Sunday, March 16, 2008

Completely unrelated

I was reading postsecret this morning and one of the secrets reminded me of something unusually hilarious that happened this fall.

I was deep in the throws of "account management" during the months of August and September this year. We had just moved and it seemed like all I did was try to remember all our important accounts - bank, insurance, magazines, ect. - and spend hours calling them up so they'd have our new contact info.

But when I tried to login to our new dental insurance plan, I couldn't remember what our login name was. I tried all the old standards, our email addresses, everything. But nothing was correct. So finally, I called their tech support line.

"Can you give me a clue?" I asked the lady on the other end. "Like a category or something?"

"Ummmm..." She said hesitantly. "Well, do you have a pet?"

"Yes!" I gave her our cat's name. "Is that it?"

"No..." She said. Then after a long pause, "It's ok. I'll spell it for you. A-S-S-M-O-N-K-E-Y."

"Oh. Um. Thanks." I said horrified. "Um, I'm sorry. When my husband gets frustrated he tends to swear at the computer. Let's change that to something else, ok?"

Sunday, March 09, 2008

Now what...?

So. I'm back.

And all the tests are back. (the incisions... they're still healing)

We can't have children. At least, not biological ones.

Apparently, we're going to be the weird people in the neighborhood who don't have kids and nobody knows why but frankly they'd just as soon avoid our house on Halloween because, well, grown-ups without kids are just depressing and creepy.

I just keep telling myself that we'll have lots of disposable income. That we'll be able to travel a lot. That we'll keep eating spicy foods with lots of vegetables and won't have to buy jumbo packs of frozen Costco chicken nuggets.

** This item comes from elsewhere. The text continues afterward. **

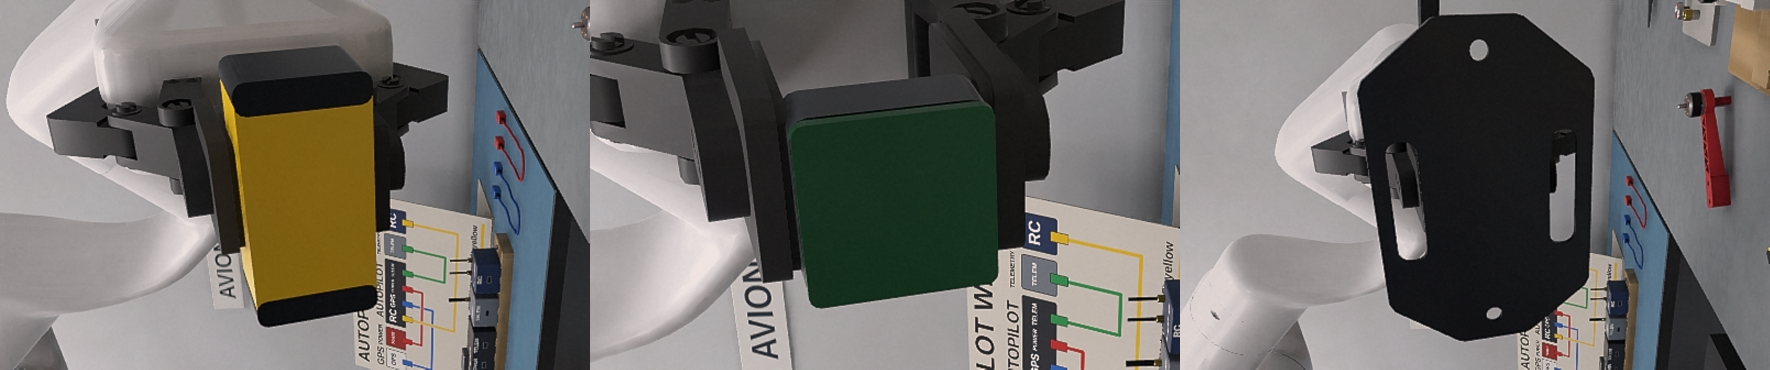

My car will stay snot and goldfish cracker free. There won't be any knocked-up, meth-addicted, baggy-pantsed, fourteen-year-olds with 1.8 GPAs sneaking out to have oral sex at OUR house.

On the other hand... no strollers. No onesies. No first grade school music recitals with construction-paper pilgrim hats. No first Mets game. No grandkids. Nobody to take care of us when we're old. Nobody to give my childhood blocks or music box or matchbox cars to.

Sure. Maybe we'll try to adopt. Maybe we won't get our hopes up only to have them smushed down by the malevolent ogre we call fate. Maybe we won't get our hearts broken all over again. But honestly, if you know us, that possibility seems pretty absurd. For us, life = one bad thing after another.